They weren't allowed to be. Our rule said food was too precious. It was important source of livelihood, so we had to protect our small farmers. Every law protected the small farmer. Land rights, markets, prices, everything works, so a small farmer could have a living. Food processing stayed in what we call the cottage sector, the small scale sector. That's why we didn't have junk food and processed food. Globalization changes the rules. An agricultural agreement is written by an official of Cargill deputed to represent the US public through the US government is the world's biggest grain trade. The second is the intellectual property treaty controlled and written by a Monsanto. And then you have so-called food safety agreement called the sanitary and phytosanitary agreement. Every one of these are very highly complex names. Trade-related intellectual property rights, sanitary and phytosanitary, all of them are basically saying, let there be a monopoly of a corporation to have, to write the rules so that only they can be players in the food system.
And the final step is the retail where food reaches our table, Walmart, wanting to have foreign direct investment in retail, a big issue in India's parliament, a very big issue on the streets of India. So from the seed to the table, corporations are saying, we want to be the only players, five in seed, five in grain trade, five in processing and five in retail. That is a corporate hijack of our food and a corporate dictatorship over our food system. But here's what you're up against. Several activist organizations, some seed businesses, some farmers, organizations like yours, filed a suit here in New York, challenging Monsanto's seed patents. And the U.S. District Judge here in New York threw it out saying it was a transparent effort to create a controversy where none exists. Yes, that case has been a sad ruling, a very sad ruling. In my view, it's the same kind of status that says corporations have freedom of speech and therefore they can hijack our democracy, let them spend as much money as they can to literally buy elections.
But for every case of this kind, there are other cases being won. We have won cases against Monsanto in India. But if something like this is as bad as you describe it, if it's a monster roaming the countryside, how is it getting away with it? Well, it's getting away for two reasons. First, freedom, democracy and choice is taken away. It's taken away from the farmer by not allowing them to have their seed. It's taken away from the consumer by not letting them have labeling to say what they're eating if there was labeling of GM foods, no one would eat it. Genetically modified foods. The second deeper tragedy, which is why I linked this always to democracy, is the fact that governments are being hijacked and governments are being influenced. We stopped a whole agreement in Nepal by building a movement. Haitian farmers said we don't want this stuff when they took it after the earthquake.

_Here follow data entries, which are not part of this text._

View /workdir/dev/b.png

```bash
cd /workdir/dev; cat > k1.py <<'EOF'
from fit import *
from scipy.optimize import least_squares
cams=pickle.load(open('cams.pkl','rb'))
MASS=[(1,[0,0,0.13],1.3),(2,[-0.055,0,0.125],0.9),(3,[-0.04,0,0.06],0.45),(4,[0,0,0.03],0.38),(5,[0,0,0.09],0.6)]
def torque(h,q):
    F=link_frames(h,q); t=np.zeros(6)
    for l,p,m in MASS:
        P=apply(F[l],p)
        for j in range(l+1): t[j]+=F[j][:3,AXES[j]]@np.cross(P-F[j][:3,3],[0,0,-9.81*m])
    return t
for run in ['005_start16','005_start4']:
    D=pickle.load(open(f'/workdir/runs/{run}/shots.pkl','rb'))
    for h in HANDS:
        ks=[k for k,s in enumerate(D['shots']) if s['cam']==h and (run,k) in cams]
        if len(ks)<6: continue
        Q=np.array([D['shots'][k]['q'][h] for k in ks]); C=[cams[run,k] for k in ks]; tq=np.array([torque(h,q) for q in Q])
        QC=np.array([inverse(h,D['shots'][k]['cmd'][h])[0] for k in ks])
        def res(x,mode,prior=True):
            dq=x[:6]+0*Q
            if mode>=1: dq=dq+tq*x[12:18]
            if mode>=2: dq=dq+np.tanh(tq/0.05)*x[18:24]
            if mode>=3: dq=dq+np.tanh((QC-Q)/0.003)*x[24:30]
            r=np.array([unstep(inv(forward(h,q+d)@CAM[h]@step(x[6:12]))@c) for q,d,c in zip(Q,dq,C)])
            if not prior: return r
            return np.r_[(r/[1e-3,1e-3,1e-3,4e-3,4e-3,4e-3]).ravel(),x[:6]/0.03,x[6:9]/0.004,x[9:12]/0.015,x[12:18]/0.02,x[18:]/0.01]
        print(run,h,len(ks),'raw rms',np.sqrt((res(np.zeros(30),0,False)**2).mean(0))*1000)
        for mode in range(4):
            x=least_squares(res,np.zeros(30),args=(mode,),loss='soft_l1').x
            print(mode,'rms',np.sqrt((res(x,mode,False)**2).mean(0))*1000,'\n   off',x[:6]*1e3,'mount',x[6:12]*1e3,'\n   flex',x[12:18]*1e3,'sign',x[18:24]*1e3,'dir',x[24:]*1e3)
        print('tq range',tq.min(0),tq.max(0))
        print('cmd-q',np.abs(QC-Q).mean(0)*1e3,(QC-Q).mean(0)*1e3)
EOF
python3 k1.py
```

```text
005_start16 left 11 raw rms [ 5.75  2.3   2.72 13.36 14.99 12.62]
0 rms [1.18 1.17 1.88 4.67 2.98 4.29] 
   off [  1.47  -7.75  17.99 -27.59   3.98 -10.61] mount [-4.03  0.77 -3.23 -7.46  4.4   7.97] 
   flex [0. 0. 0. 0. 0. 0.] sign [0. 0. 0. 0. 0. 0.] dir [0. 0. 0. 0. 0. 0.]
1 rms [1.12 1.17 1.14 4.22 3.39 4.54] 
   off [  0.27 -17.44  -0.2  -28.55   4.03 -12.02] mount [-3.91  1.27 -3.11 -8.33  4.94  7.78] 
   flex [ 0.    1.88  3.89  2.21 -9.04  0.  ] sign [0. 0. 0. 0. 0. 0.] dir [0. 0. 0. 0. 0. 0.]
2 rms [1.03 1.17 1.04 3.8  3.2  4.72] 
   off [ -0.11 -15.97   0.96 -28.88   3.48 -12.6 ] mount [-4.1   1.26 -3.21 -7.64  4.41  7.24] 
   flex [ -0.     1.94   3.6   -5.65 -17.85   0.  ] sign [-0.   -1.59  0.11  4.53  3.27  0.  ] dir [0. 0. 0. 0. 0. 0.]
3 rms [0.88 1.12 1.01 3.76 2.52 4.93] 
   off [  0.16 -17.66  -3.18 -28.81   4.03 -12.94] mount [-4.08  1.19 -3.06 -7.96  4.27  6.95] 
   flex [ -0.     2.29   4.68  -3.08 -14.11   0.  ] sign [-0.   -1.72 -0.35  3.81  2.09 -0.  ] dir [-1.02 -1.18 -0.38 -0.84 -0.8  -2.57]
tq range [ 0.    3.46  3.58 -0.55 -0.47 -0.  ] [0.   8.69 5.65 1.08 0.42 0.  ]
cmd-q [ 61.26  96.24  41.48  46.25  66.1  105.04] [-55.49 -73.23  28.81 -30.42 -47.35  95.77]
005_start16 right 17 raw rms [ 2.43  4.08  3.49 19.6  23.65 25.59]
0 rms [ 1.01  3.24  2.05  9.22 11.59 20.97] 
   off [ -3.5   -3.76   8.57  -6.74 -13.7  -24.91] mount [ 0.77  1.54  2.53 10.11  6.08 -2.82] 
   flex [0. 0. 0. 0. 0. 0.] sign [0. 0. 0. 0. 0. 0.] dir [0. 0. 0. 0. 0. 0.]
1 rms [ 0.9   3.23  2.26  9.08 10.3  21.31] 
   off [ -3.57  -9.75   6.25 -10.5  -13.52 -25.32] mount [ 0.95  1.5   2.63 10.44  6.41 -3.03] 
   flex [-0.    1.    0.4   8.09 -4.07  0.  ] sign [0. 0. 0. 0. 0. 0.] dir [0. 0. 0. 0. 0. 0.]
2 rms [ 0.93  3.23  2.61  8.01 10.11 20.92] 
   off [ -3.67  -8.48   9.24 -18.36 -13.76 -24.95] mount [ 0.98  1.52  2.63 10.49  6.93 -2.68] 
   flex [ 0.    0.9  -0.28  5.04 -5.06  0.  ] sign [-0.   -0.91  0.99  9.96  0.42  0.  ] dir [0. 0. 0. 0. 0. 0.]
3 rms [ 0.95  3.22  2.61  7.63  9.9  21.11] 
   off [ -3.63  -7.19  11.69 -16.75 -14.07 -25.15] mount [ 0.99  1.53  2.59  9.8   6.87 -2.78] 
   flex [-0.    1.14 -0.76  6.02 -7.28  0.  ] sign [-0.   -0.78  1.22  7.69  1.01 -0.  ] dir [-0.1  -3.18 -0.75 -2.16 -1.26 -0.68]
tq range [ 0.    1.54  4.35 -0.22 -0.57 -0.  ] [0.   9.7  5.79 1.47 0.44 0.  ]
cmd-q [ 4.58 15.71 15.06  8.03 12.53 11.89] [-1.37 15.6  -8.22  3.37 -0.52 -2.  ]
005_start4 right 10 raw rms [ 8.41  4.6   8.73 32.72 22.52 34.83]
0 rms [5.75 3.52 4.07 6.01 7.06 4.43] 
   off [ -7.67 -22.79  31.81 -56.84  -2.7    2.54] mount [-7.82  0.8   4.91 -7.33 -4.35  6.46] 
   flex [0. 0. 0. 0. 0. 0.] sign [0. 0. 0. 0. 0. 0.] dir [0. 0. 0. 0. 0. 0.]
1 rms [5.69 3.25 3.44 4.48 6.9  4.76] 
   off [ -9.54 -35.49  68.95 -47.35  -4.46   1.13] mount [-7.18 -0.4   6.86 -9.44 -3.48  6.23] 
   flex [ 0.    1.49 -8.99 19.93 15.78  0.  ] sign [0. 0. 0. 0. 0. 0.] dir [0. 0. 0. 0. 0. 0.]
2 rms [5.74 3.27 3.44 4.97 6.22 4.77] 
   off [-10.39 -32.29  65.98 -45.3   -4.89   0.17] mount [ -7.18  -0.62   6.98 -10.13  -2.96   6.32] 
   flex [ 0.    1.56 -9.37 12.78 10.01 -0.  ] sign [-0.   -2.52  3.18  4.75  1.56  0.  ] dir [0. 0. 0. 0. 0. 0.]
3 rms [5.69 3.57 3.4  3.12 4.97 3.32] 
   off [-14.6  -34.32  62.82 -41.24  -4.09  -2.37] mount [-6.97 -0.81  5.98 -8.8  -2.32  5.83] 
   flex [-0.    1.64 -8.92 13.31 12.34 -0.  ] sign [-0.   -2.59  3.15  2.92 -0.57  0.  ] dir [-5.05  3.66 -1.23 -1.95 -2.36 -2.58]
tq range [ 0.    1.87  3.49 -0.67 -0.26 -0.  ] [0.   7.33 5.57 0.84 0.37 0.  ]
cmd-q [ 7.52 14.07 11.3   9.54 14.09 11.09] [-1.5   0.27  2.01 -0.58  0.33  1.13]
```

The French have said we don't want this stuff. And the WikiLeaks show the ambassador saying we need retaliation. This is a seed war. This is a war. President Bush and our Prime Minister signed an agreement on agriculture, on the board of which sit Monsanto and Walmart in ATM. And they then sit and dictate the policies. That means that much more work for us to reclaim our democracy and our freedom. So they're getting away because they're using governments to shut down alternatives and push seed against the will of people. And President Bush is on record in a film called The World According to Monsanto, senior President Bush. Asking Monsanto, what do you want us to do? In India, Monsanto in effect controls our agriculture ministry and our Prime Minister's office. And so very, very often we have to work very closely with our state governments, which are our regional governments, to defend our constitutional rights.
Why should we be force fed a genetically engineered BT egg plant? When we have the most delicious egg plants, 4,000 varieties, it took a movement, 13 governments, seven public hearings to put a moratorium. The advisors from here flew in to try and undo that moratorium. What are your advisors? US government advisors. On the side of Monsanto? On the side of the White House, the USDA and the Department of Agriculture and the FDA all have a revolving dough with Monsanto. And this is all on record. So on the top, there's Monsanto hijacking all our governments and through that trying to hijack our food supply. And from the ground, farmers, consumers, regional governments saying, we want a Monsanto free food system. We want Monsanto free GM, free patent, free seed.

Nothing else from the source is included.